August 27, 2019

New debt brake rules make the structure of credit expansion healthier – Debt Consolidation

Mortgage lending may continue to grow dynamically but in a more healthy structure in the future, thanks to the MNB’s new debt brake rules, and fixed-rate residents can calculate their repayments more safely in the long term, emphasized Anikó Szombati, Managing Director of

He drew attention to the fact that four-fifths of new home lenders are already asking for a fixed rate of interest, and last year they took on a much lower rate of repayment than the central bank’s variable-rate loan.

Amendment to its regulation to prevent over-indebtedness


The MNB may announce an amendment to its regulation to prevent over-indebtedness of retail customers in August, after the European Central Bank has commented on it. The regulation, which will come into effect on October 1, sets new additional rules on maximum installments (JTM) that can be paid in proportion to customer income, he recalled.

He added that these rules encourage new home mortgage customers to take out fixed mortgages with a “concrete repayment installment”. Those who fix their repayment installments for 10 years or for the entire term of the loan can spend the same amount of their income on loan repayment as before: up to half of the monthly net income of HUF 400,000, 60 percent – said Szombati.

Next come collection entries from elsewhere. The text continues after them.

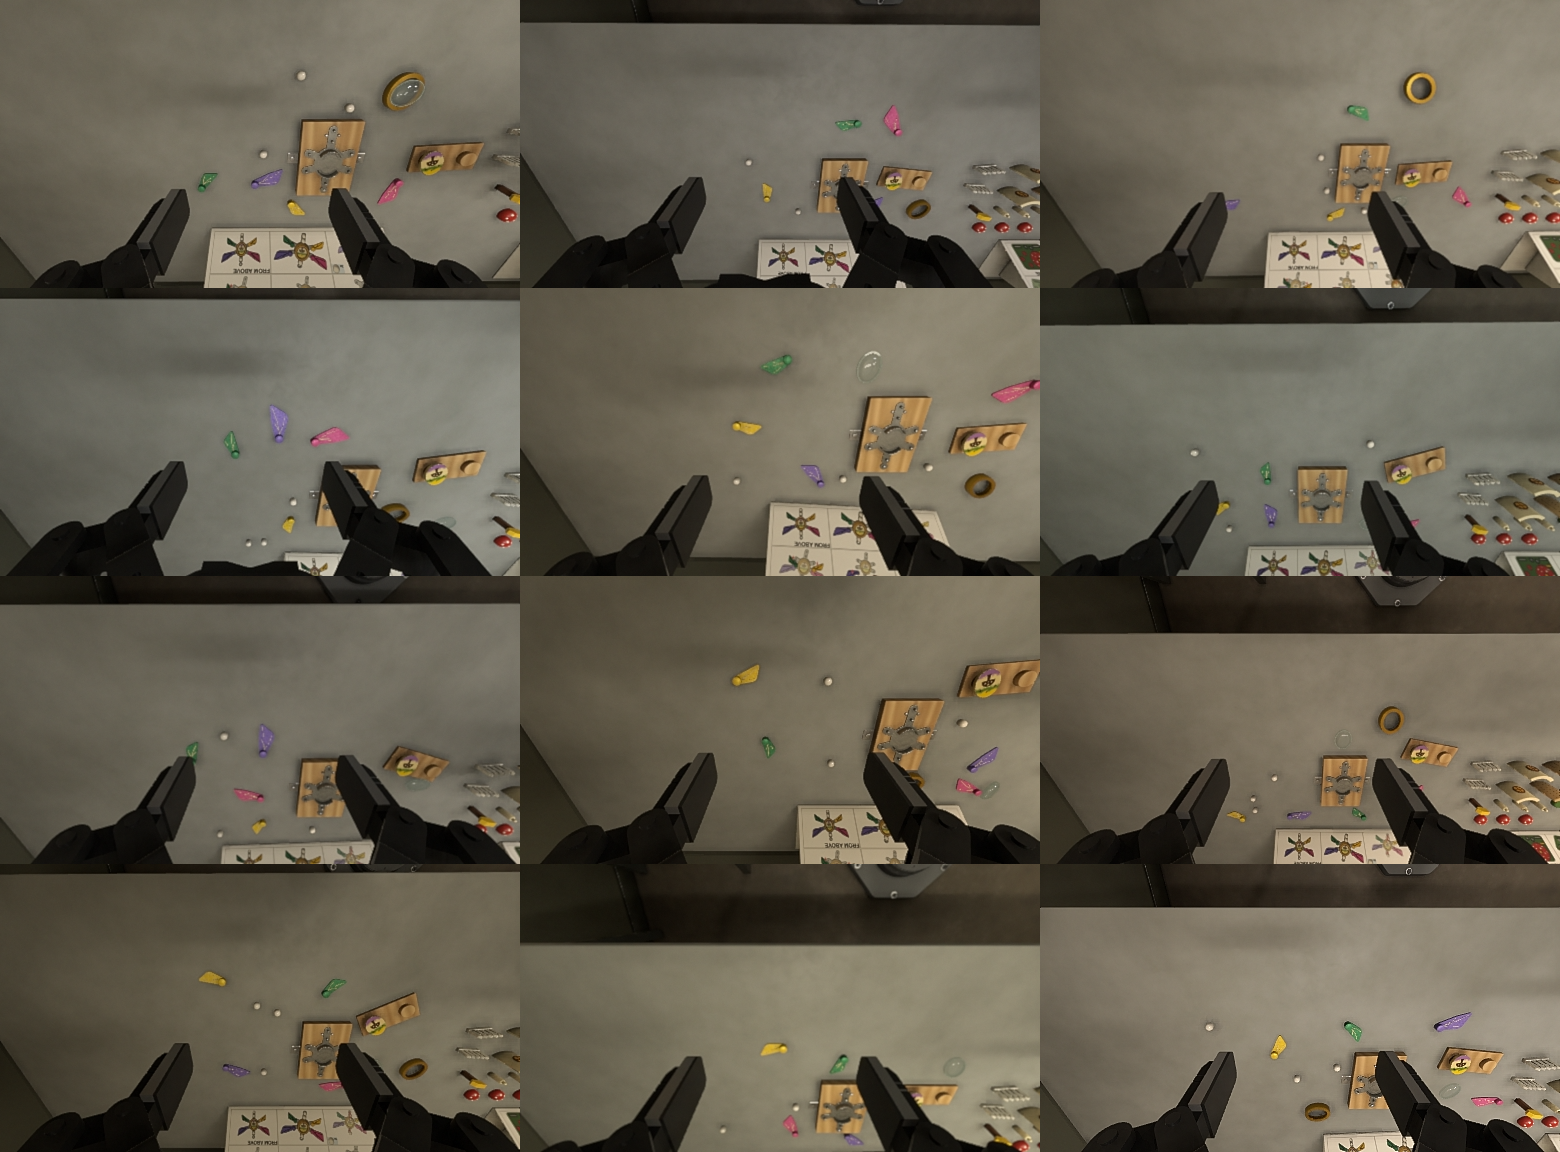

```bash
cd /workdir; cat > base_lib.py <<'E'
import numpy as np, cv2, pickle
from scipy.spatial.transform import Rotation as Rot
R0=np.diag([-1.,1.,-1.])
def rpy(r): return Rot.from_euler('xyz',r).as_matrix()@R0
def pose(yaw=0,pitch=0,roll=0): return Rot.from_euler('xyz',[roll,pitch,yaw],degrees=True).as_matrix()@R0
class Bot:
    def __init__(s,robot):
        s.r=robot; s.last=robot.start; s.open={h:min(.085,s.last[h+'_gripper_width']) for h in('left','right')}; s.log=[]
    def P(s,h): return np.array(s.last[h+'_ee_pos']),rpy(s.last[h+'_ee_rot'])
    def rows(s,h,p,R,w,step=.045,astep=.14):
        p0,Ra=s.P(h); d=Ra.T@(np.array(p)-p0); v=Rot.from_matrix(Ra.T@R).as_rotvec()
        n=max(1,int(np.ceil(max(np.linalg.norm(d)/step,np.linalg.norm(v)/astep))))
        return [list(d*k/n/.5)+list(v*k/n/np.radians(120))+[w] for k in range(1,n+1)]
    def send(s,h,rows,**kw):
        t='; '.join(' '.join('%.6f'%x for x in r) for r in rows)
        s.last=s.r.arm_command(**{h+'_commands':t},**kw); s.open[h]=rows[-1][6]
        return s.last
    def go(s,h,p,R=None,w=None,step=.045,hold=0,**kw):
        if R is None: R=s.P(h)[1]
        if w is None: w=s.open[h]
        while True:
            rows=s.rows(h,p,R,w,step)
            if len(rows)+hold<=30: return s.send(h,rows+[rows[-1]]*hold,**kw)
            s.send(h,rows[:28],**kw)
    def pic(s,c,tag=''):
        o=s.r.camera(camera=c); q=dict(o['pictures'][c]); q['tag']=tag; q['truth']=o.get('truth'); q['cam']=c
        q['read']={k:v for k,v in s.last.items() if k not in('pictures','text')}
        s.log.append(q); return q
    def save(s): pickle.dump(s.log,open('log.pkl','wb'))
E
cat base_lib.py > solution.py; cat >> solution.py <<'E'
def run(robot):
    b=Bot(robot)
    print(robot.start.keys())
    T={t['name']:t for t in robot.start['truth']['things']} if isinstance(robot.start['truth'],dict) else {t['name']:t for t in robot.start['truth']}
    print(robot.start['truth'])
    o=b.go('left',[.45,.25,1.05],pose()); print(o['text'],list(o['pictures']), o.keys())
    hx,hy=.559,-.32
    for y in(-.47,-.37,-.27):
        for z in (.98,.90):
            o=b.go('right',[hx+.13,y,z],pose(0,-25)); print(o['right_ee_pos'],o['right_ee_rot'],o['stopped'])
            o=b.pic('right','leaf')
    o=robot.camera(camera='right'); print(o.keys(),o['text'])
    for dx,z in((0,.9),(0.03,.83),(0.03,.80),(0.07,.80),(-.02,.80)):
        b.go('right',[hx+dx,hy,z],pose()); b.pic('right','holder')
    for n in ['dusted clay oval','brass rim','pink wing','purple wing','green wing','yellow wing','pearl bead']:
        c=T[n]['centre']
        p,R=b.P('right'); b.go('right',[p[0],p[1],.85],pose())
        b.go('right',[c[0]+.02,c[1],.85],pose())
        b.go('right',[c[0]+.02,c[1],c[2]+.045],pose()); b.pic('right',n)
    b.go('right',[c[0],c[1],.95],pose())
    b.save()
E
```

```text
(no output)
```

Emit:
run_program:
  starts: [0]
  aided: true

Fixed rates for a shorter period of time


“Forint mortgage customers with riskier floating rates or fixed rates for a shorter period of time can now rely on having sufficient income reserves if interest rates start to rise,” he said. Their maximum monthly installment installments may be a lower proportion of their income than before: 25 per cent for fixations of less than 5 years and 35 per cent for those between 5 and 10 years.
As a result of the MNB’s action, housing loans will continue to expand at a dynamic pace similar to last year. The move does not affect the volume but the quality of the loans and makes them healthier and more predictable, the managing director emphasized.
Last year, the average JTM rate for Hungarian household loans was only 27 percent. Thus, domestic customers, according to Anikó Szombati, have been cautious in applying for mortgages, mainly at lower levels than the new central bank JTM limits.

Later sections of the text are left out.